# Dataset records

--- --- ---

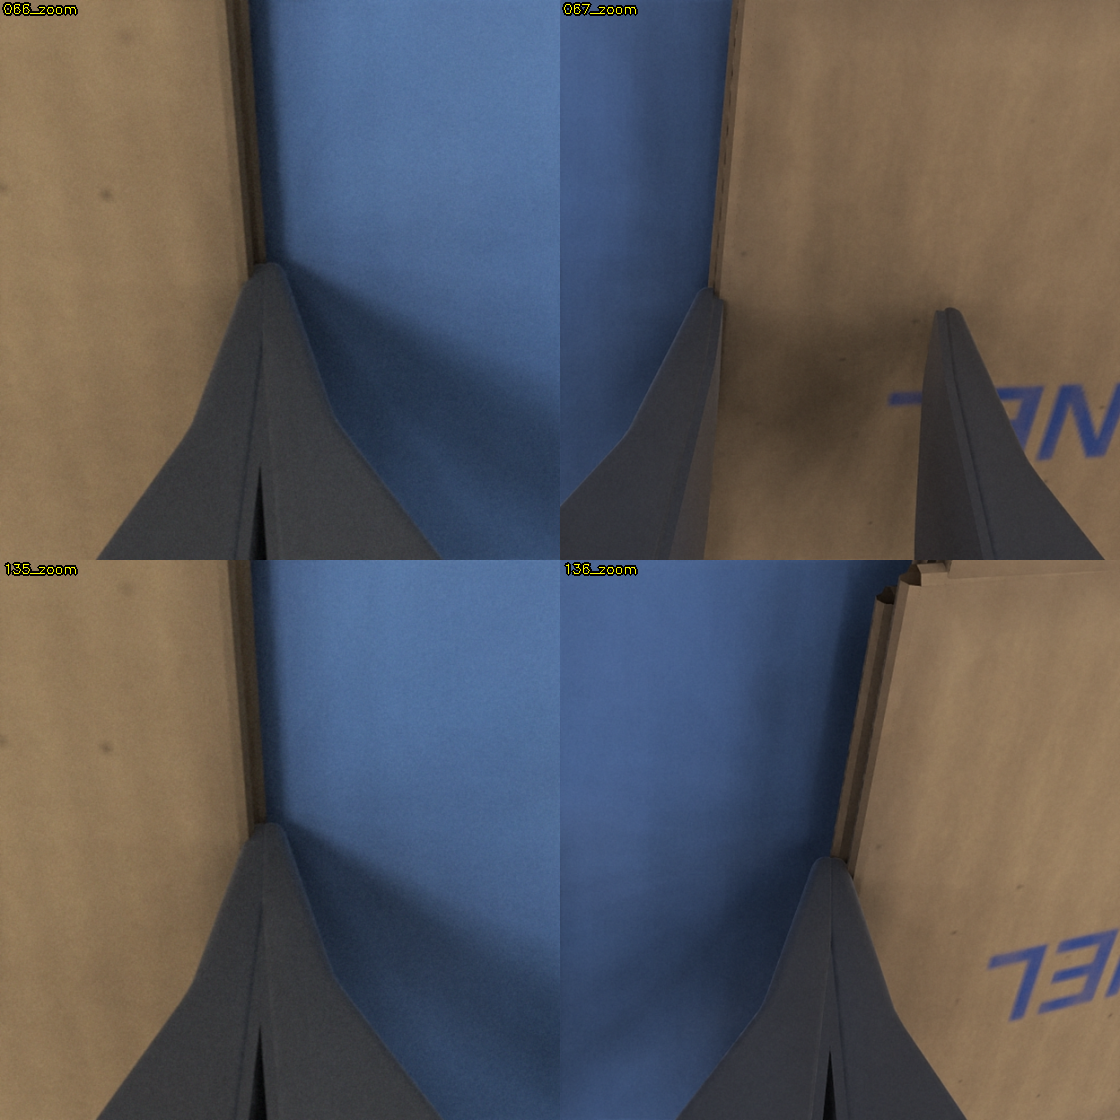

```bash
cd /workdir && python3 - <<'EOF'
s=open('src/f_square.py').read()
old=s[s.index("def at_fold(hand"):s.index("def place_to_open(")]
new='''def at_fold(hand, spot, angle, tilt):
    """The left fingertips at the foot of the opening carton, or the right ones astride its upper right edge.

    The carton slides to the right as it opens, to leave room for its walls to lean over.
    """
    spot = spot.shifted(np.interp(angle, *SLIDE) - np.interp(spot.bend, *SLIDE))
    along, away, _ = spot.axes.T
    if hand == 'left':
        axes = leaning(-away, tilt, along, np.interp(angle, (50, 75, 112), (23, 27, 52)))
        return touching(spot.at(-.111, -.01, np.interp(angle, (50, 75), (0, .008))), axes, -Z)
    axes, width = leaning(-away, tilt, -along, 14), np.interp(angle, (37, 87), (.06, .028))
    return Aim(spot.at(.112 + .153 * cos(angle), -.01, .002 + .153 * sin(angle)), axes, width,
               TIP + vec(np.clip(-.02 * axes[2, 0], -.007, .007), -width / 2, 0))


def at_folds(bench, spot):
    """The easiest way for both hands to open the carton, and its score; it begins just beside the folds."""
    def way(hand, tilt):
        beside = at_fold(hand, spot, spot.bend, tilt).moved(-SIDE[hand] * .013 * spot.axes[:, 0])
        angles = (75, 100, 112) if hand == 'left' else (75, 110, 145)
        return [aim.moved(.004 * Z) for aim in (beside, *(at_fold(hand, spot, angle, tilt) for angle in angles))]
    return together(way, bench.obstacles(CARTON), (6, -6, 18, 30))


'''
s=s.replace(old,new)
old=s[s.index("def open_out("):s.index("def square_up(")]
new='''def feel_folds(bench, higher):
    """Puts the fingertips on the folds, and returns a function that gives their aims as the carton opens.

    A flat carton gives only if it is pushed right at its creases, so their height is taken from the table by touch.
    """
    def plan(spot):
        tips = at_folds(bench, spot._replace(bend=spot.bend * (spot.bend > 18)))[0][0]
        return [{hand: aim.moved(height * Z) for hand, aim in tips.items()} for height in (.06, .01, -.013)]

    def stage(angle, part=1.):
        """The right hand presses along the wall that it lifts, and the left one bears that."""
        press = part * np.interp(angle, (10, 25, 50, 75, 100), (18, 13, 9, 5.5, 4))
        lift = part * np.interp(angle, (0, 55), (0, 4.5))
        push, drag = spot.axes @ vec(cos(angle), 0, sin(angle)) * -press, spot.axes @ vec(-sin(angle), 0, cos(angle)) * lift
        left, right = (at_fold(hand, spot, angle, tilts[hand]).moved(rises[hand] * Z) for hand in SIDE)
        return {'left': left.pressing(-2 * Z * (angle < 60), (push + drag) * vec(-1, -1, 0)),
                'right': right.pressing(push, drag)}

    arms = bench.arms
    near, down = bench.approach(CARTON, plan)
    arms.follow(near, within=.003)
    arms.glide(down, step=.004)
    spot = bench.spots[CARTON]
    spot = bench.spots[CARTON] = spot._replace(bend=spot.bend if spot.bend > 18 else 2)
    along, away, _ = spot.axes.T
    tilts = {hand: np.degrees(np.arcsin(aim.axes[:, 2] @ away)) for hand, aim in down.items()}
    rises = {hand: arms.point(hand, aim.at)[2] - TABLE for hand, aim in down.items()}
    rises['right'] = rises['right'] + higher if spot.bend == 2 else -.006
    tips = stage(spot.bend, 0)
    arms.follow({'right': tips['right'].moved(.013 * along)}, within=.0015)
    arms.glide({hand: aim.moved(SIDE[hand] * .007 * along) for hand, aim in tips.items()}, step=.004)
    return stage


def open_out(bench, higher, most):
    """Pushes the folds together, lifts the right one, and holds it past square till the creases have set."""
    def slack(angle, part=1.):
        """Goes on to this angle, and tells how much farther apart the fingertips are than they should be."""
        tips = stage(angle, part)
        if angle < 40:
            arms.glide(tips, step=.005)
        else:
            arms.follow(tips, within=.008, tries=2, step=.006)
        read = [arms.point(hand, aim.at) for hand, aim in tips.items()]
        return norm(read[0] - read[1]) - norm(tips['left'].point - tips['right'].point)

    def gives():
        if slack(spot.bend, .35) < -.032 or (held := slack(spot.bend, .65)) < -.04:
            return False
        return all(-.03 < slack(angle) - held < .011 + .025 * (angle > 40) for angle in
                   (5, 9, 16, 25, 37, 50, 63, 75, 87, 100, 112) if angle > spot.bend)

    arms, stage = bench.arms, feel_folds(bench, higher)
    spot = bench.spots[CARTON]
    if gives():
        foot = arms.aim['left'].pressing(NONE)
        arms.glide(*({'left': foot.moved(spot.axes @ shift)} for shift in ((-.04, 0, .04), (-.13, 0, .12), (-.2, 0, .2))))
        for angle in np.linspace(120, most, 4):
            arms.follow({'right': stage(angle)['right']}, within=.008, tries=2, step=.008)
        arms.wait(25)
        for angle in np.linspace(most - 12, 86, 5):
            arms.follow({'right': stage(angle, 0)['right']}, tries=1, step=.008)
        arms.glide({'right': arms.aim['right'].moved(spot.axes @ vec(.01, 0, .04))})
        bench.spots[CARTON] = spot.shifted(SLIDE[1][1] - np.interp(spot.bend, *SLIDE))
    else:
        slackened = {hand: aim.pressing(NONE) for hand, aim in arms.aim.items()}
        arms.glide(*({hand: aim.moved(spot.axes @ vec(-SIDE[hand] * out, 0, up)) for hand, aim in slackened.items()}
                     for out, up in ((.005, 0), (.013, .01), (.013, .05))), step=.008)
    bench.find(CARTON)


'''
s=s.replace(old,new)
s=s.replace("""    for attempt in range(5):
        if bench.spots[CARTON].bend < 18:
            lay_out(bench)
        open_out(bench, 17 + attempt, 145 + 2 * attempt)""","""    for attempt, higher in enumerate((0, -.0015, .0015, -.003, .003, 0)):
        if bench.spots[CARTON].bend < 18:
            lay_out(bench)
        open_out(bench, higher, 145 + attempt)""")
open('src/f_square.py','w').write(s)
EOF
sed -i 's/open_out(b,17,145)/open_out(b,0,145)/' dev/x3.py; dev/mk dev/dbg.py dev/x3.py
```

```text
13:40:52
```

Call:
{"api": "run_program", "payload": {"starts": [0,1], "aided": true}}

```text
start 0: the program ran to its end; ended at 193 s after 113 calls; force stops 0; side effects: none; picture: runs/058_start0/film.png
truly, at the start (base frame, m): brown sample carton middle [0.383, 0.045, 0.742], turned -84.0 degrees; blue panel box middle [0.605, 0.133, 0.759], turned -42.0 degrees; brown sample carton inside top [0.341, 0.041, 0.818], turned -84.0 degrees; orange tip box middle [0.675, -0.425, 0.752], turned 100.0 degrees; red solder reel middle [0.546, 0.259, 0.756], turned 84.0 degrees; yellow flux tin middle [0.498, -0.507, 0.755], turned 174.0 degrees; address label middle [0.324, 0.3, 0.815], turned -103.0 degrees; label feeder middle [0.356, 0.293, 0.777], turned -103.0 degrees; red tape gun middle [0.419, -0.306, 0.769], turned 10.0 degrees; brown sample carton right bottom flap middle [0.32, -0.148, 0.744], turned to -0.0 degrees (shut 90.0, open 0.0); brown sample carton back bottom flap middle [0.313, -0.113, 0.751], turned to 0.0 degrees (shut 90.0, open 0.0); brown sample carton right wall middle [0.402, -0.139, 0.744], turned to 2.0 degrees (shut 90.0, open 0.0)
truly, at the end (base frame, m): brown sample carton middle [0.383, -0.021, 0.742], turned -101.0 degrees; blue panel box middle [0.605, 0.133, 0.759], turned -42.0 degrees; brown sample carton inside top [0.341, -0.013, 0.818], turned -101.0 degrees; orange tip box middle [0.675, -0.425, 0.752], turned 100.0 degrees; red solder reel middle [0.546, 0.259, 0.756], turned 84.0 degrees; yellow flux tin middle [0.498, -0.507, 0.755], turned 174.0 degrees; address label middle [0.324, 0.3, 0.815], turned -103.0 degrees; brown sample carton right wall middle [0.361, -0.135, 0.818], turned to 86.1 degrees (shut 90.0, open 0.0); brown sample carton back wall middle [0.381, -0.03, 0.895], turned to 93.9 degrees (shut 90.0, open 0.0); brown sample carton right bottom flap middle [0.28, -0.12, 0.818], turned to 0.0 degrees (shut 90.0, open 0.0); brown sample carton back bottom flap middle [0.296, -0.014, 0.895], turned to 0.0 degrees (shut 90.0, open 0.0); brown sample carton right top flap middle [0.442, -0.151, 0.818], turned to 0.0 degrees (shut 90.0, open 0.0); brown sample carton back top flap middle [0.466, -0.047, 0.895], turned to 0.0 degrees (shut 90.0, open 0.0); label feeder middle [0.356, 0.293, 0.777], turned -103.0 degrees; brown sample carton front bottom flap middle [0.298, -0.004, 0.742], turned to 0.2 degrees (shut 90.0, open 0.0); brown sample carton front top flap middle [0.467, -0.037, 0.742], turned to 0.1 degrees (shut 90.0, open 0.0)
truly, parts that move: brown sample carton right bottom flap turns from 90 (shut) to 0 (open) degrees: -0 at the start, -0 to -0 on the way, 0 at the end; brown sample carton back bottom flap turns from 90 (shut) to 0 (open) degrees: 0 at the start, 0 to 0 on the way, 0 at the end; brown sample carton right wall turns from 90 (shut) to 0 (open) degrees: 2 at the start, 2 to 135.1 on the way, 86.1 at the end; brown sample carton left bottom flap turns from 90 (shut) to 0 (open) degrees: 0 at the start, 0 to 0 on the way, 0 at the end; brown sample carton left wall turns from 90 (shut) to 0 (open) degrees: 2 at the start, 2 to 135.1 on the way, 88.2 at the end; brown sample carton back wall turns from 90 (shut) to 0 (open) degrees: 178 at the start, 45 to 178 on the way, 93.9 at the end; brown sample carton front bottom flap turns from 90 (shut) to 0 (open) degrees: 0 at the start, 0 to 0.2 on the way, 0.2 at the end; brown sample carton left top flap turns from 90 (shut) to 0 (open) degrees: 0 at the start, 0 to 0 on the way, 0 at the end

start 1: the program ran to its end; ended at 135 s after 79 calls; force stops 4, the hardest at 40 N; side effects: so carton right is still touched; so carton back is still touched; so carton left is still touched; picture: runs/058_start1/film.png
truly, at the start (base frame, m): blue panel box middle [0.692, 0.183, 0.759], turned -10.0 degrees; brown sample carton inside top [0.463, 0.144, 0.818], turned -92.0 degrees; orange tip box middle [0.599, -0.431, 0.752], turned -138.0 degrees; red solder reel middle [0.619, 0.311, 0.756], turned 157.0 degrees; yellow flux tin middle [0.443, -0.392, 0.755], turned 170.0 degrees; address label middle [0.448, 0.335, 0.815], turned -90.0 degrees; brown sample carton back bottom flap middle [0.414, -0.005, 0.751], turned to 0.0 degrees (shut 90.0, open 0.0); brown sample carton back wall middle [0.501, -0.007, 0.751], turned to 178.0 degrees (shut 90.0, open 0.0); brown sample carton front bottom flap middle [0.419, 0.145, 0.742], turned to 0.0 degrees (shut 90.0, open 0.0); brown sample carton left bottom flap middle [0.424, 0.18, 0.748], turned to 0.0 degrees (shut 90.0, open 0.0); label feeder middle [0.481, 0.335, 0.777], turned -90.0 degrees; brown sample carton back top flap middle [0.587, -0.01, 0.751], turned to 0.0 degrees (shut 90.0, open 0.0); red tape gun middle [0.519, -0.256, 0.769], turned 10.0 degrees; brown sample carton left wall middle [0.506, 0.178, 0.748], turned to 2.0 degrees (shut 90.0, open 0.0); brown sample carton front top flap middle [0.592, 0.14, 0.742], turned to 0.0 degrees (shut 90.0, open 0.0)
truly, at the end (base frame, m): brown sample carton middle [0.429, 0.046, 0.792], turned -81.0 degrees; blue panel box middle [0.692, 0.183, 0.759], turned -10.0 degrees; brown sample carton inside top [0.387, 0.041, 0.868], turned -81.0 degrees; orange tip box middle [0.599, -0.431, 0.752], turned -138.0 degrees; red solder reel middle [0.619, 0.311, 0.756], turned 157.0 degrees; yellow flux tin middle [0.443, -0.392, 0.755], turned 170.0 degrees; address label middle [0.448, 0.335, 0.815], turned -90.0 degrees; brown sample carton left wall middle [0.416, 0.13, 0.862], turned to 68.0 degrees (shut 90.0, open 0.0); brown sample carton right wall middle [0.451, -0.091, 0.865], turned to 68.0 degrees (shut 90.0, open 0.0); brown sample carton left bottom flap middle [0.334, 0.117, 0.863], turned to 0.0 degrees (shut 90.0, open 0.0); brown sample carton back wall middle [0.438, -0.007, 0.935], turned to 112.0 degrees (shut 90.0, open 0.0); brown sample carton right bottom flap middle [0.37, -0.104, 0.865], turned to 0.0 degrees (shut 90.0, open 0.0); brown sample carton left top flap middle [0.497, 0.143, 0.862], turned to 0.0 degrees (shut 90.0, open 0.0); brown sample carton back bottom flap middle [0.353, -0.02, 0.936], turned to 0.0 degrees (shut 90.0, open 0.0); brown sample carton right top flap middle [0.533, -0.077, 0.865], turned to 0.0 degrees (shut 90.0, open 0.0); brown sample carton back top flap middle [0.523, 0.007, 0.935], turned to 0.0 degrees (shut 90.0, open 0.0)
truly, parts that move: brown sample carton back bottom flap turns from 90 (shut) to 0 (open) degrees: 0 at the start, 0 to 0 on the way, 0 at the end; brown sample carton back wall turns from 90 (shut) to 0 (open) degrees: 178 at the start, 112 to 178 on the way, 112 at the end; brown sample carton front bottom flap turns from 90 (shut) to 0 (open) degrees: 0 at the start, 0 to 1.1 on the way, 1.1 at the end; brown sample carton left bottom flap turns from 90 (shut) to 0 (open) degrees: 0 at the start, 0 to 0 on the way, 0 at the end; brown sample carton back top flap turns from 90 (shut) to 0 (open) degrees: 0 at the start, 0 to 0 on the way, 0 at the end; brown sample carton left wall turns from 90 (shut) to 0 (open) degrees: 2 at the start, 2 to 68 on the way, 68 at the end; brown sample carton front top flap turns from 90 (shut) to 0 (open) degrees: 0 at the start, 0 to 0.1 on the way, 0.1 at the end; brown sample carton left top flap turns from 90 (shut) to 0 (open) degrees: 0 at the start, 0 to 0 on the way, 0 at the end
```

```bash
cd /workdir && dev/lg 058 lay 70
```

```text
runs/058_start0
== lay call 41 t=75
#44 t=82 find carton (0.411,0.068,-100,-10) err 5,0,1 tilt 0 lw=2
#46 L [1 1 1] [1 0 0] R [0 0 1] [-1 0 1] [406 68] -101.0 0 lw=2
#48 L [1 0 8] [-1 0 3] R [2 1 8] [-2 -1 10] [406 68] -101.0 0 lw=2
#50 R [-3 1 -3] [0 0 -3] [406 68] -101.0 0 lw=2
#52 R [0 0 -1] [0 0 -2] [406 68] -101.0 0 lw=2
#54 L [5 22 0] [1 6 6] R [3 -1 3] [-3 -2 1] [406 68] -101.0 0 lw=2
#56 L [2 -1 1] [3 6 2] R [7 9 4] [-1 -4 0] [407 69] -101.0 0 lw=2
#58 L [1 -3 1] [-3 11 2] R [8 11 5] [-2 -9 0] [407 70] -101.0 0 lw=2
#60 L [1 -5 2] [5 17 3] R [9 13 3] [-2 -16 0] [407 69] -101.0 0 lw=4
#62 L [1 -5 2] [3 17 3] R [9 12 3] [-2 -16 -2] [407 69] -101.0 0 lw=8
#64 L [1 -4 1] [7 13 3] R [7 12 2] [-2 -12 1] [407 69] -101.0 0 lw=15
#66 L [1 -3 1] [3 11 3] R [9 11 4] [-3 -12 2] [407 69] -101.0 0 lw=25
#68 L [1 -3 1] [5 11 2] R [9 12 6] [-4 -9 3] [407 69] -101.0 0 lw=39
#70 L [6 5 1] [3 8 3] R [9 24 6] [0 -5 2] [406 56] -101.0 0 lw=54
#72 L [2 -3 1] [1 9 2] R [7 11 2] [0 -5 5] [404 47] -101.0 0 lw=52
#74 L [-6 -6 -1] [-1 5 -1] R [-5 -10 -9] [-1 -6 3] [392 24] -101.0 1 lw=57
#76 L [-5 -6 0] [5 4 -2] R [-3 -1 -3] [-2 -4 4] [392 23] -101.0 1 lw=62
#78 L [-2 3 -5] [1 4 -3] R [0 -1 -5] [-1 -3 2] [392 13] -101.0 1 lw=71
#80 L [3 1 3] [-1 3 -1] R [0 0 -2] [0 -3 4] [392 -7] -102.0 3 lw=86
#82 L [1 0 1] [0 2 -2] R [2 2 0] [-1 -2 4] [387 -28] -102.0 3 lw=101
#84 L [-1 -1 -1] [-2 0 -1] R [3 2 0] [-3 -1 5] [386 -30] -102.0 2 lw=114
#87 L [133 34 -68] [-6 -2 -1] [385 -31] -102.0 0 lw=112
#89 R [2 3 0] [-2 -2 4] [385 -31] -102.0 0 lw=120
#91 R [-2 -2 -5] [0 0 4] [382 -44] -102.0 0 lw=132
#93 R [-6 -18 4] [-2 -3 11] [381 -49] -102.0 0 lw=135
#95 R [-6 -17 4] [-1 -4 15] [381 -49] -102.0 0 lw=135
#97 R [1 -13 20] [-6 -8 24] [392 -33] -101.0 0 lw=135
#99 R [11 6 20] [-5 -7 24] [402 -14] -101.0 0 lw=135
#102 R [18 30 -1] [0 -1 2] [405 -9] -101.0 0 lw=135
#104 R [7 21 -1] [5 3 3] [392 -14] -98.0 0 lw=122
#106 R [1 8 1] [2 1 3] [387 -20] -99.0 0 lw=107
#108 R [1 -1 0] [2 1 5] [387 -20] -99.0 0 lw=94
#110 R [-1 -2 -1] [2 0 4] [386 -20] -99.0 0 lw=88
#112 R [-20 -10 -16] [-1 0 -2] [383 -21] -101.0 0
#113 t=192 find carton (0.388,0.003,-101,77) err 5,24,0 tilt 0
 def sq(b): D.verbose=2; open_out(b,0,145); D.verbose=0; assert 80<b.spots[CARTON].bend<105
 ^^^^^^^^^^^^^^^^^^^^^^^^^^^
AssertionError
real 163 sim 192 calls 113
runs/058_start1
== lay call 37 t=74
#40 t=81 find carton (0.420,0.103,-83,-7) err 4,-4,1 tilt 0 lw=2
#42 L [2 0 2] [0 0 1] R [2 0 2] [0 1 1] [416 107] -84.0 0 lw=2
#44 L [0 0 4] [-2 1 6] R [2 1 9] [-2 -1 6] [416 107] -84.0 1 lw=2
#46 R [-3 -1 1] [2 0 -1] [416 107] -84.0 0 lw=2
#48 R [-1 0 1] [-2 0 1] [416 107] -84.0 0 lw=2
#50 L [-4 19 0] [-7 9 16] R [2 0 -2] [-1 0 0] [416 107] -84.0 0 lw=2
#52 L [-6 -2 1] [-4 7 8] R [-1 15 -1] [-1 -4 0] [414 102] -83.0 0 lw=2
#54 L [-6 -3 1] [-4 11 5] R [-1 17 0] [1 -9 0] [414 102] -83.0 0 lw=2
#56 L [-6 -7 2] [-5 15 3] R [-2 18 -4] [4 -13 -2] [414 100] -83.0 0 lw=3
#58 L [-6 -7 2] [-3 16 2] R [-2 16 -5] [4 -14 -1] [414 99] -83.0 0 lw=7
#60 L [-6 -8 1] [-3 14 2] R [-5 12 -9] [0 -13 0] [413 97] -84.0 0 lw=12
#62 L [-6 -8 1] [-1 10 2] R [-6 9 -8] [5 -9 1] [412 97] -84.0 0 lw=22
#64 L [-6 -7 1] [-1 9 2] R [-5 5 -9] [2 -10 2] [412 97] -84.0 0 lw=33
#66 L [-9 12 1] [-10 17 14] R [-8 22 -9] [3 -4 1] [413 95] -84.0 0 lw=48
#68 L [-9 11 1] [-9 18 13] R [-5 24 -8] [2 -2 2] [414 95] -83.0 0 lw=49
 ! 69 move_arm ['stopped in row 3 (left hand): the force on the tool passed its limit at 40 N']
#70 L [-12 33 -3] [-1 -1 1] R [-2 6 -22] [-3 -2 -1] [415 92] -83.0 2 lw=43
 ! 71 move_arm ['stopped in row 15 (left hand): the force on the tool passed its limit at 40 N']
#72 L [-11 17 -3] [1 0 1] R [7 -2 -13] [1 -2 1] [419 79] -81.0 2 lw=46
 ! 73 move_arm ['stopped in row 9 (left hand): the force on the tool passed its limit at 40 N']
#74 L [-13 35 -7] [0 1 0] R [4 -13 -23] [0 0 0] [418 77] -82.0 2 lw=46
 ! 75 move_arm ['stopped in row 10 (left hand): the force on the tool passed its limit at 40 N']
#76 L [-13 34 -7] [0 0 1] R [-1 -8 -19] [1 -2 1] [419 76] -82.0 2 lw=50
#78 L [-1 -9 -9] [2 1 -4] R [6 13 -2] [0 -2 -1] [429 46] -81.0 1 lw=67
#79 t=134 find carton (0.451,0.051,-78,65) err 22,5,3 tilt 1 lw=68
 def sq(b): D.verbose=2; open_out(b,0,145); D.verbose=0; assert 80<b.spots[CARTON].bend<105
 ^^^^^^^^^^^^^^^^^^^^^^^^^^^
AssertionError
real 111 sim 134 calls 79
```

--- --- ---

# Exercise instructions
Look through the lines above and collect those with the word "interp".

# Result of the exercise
    spot = spot.shifted(np.interp(angle, *SLIDE) - np.interp(spot.bend, *SLIDE))
        axes = leaning(-away, tilt, along, np.interp(angle, (50, 75, 112), (23, 27, 52)))
        return touching(spot.at(-.111, -.01, np.interp(angle, (50, 75), (0, .008))), axes, -Z)
    axes, width = leaning(-away, tilt, -along, 14), np.interp(angle, (37, 87), (.06, .028))
        press = part * np.interp(angle, (10, 25, 50, 75, 100), (18, 13, 9, 5.5, 4))
        lift = part * np.interp(angle, (0, 55), (0, 4.5))
        bench.spots[CARTON] = spot.shifted(SLIDE[1][1] - np.interp(spot.bend, *SLIDE))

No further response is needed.